Per dire addio allo smartworking i lavoratori chiedono 7.000 euro
Un segnale importante di “malcontento” a cui manager e imprenditori devono prestare attenzione. Le due motivazioni che potrebbero convincere i lavoratori ad accettare la fine dello smart working sono un buon aumento di stipendio (per gli uomini) e più flessibilità oraria rispetto alla media (per le donne). Per molti intervistati l’aspetto economico resta un fattore chiave: per adeguarsi alla fine dello smartworking vorrebbero un aumento medio del proprio stipendio di circa il 30%. Considerando il salario netto medio italiano (*), ciò significherebbe circa 7mila euro a testa: un costo per molte aziende insostenibile.
“Ormai lo smart working è uno dei primi elementi valutati da chi cerca lavoro: le aziende che decidono di tornare alla modalità classica dovranno gestire attentamente e con cautela il passaggio”, afferma Alessio Campi, People & Culture Director di HAYS Italia. “Soprattutto nei confronti dei dipendenti attuali, almeno nel breve periodo: solo una piccola parte sarebbe disposta a restare nell’attuale azienda in assenza di lavoro da remoto”.
Smartworking: un diritto o un benefit?
Al di là della reazione degli italiani al possibile ritorno in ufficio, c’è anche l’aspetto giuridico. Oggi lo smartworking è un diritto acquisito o deve essere considerato un benefit concesso dalle aziende? Secondo l’indagine di HAYS Italia, le opinioni tra i lavoratori sono divergenti: da un lato chi già lo ritiene un diritto perché è entrato nelle abitudini dei lavoratori (22%) o chi pensa che, pur non essendo attualmente un diritto sancito normativamente, dovrebbe diventarlo (45%); dall’altro, invece, chi dichiara che la sua concessione o meno spetti solo all’azienda, in base alla propria struttura organizzativa e alle esigenze operative (31%).

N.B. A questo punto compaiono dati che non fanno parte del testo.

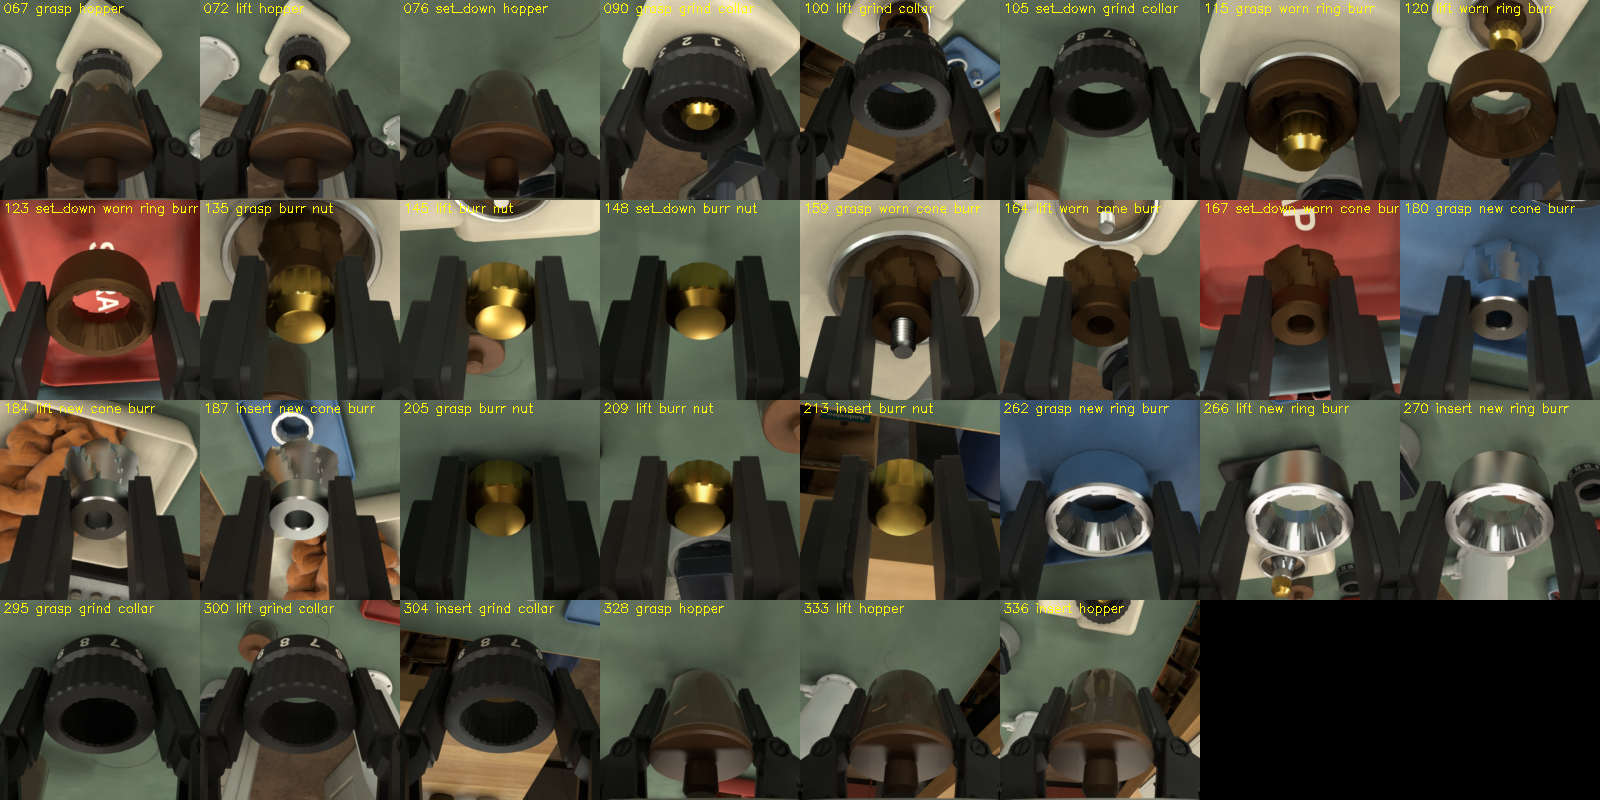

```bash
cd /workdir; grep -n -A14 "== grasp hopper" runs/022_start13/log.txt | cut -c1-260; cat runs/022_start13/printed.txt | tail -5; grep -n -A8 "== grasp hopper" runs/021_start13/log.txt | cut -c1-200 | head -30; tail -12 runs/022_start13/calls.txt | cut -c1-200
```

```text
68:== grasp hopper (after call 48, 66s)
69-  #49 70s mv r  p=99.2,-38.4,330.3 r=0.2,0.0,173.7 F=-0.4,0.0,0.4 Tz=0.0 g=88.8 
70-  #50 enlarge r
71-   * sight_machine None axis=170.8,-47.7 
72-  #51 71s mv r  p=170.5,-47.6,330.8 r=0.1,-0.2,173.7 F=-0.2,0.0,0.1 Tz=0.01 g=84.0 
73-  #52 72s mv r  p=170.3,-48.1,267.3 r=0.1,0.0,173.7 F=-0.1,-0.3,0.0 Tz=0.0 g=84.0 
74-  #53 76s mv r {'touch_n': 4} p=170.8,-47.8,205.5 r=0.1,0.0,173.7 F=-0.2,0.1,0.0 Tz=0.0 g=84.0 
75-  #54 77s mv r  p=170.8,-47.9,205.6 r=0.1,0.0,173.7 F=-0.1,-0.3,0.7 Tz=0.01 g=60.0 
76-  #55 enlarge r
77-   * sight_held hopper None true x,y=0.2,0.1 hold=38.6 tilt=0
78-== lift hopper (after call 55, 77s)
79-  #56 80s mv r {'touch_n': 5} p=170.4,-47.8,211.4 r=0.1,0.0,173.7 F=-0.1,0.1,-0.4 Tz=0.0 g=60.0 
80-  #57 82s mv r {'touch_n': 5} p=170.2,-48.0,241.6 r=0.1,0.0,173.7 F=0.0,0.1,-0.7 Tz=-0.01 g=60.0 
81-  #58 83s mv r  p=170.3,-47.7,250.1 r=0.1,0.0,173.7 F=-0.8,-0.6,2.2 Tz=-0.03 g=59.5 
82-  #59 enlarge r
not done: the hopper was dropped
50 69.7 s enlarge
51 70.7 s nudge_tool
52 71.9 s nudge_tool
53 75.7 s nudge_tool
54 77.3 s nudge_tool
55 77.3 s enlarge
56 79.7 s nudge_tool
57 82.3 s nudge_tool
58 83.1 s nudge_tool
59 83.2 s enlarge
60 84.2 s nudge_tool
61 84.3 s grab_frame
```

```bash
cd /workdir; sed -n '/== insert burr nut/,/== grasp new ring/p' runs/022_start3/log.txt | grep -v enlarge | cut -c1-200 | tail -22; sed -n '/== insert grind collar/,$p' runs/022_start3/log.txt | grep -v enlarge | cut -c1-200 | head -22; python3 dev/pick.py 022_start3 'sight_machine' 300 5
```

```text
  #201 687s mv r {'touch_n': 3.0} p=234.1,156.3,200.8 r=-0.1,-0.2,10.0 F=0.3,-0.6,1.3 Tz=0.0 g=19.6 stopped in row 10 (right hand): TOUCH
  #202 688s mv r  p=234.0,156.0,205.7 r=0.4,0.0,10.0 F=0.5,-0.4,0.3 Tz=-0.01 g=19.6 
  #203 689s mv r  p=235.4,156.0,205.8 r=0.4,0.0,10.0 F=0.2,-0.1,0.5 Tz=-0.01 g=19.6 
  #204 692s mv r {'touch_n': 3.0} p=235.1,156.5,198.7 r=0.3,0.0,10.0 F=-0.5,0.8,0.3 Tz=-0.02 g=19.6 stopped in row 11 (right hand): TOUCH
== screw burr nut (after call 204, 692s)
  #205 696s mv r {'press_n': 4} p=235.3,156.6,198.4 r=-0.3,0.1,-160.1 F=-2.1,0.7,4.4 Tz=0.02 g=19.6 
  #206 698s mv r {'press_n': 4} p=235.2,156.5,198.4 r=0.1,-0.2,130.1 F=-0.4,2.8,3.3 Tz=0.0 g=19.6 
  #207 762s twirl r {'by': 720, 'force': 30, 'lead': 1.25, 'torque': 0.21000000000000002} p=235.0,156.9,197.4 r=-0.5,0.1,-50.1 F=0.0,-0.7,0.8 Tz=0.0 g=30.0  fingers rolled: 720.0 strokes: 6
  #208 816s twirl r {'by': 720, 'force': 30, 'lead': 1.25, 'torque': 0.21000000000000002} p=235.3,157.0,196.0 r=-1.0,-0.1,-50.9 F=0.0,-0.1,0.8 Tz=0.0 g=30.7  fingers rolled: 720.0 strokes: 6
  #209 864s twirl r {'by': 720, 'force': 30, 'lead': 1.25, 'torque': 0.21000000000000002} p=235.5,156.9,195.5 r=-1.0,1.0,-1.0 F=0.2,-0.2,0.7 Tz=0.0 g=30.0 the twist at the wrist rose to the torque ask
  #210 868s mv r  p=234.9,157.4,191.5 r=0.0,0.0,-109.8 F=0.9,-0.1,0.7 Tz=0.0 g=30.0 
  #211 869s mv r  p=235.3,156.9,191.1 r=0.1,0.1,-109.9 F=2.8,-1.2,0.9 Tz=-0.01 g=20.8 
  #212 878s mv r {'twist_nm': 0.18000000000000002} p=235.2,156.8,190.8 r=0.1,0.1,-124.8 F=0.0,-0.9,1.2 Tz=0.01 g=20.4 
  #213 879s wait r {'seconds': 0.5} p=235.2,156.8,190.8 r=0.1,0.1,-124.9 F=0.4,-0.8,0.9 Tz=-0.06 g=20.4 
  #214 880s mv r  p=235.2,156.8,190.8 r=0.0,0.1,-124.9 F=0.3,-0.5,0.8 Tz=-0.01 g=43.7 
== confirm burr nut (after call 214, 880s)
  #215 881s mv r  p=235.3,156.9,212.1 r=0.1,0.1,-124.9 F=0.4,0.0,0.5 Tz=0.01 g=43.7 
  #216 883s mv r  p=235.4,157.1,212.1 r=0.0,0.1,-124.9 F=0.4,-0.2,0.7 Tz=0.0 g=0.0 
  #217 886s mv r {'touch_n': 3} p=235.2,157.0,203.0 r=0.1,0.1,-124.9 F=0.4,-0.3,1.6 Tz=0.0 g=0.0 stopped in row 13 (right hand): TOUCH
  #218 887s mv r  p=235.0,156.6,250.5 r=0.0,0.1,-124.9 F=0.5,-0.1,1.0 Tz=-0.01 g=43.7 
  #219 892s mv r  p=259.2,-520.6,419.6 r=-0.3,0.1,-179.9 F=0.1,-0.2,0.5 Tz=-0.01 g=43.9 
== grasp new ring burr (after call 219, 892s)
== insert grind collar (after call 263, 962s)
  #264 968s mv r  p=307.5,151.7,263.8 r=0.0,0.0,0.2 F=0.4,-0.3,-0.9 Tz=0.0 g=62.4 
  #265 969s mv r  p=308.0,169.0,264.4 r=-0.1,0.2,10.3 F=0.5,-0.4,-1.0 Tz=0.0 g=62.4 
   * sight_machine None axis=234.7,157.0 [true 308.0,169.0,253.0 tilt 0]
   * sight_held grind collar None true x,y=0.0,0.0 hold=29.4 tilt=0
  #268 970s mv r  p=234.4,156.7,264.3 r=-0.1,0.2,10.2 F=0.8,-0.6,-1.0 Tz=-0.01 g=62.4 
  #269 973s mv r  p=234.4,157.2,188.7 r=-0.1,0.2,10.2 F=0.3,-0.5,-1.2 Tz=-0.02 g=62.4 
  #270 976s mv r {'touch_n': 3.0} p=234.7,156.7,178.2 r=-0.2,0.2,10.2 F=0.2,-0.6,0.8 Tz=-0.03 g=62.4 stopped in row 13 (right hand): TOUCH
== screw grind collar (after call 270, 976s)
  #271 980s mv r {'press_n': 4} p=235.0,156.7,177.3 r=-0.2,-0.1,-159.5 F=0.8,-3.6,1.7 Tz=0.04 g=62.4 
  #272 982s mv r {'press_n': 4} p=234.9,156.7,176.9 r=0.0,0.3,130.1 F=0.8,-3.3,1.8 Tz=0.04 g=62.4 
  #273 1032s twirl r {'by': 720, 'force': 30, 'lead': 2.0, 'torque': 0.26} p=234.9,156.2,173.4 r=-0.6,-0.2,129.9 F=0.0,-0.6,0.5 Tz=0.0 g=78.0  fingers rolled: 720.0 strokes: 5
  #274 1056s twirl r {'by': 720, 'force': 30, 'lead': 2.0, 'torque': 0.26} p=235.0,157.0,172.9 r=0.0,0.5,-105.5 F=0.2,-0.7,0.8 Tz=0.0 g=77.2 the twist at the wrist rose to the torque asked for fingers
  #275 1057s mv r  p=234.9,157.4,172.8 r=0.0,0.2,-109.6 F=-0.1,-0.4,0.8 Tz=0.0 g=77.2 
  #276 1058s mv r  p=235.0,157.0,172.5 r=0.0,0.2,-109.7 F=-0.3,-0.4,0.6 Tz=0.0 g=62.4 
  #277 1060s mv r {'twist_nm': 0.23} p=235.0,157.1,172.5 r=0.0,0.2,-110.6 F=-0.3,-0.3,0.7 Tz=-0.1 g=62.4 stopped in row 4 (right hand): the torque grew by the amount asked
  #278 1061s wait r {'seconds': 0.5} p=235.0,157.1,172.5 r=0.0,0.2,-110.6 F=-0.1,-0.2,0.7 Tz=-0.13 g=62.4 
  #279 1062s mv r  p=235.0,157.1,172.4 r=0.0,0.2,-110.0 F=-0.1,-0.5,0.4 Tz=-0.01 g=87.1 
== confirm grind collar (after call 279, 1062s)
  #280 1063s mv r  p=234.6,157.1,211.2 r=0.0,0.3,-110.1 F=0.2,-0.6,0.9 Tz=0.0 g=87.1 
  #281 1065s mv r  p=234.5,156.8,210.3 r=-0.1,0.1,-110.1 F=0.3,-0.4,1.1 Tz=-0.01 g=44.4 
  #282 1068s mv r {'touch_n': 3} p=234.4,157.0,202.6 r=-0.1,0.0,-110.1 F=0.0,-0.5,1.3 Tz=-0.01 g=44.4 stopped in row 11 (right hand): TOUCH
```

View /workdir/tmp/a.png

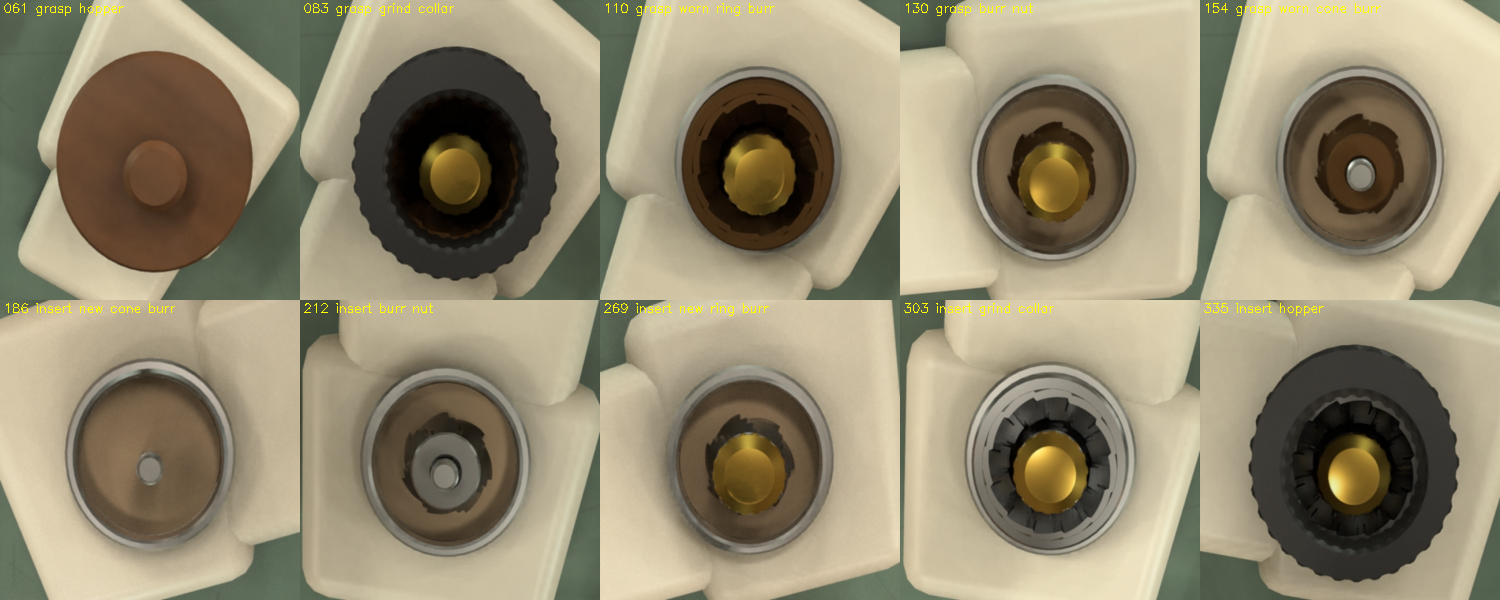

“Dal punto di vista giuridico il lavoro agile deve essere necessariamente frutto di un accordo tra le parti e non è quindi un diritto”, commentano gli avvocati Simone Brusa e Olindo Genovese dello Studio Daverio&Florio “D’altra parte, è innegabile che tanti lavoratori – che negli anni passati hanno fruito dei benefici di un lavoro svolto (almeno in parte) da casa – percepiscano tale possibilità come un tratto oramai caratterizzante la propria attività lavorativa. La norma del 2017 era nata non solo per agevolare la “conciliazione dei tempi di vita e di lavoro”, ma anche per “incrementare la competitività” delle aziende, lasciando al datore di lavoro ampia libertà nel costruire i modelli organizzativi.”
Il confronto tra generazioni
Dal punto di vista generazionale emergono differenze sostanziali tra gli over 50 e i 25-34enni: per i primi è meno problematico rientrare in ufficio (34%) rispetto ai più giovani (5%), così come i più “anziani” considerano lo smartworking un benefit e non un diritto (49% vs 25%).
Le differenze sono sensibili anche nel confronto di genere. Solo per il 10% delle donne, infatti, ritornare in azienda non rappresenterebbe un problema, contro il 16% degli uomini. E in caso di eliminazione dello smartworking ben il 73% inizierebbe a cercare un nuovo lavoro (uomini 63%). Ma se per gli uomini lo stipendio è l’unico aspetto che potrebbe compensare il disagio della mancanza di lavoro agile, per le donne è senza dubbio la maggiore flessibilità oraria rispetto alla media.
Guardando alla dimensione dell’azienda, chi lavora in una piccola impresa è meno critico nei confronti del rientro (per il 22% non sarebbe un problema), rispetto ai dipendenti di aziende di medie dimensioni (16%), grandi (12%) e multinazionali (10%).
(*) Fonte Eurostat: per lo stipendio netto annuale nel 2023 (€23.616,55) è stato preso come riferimento quanto guadagna un lavoratore italiano single senza figli.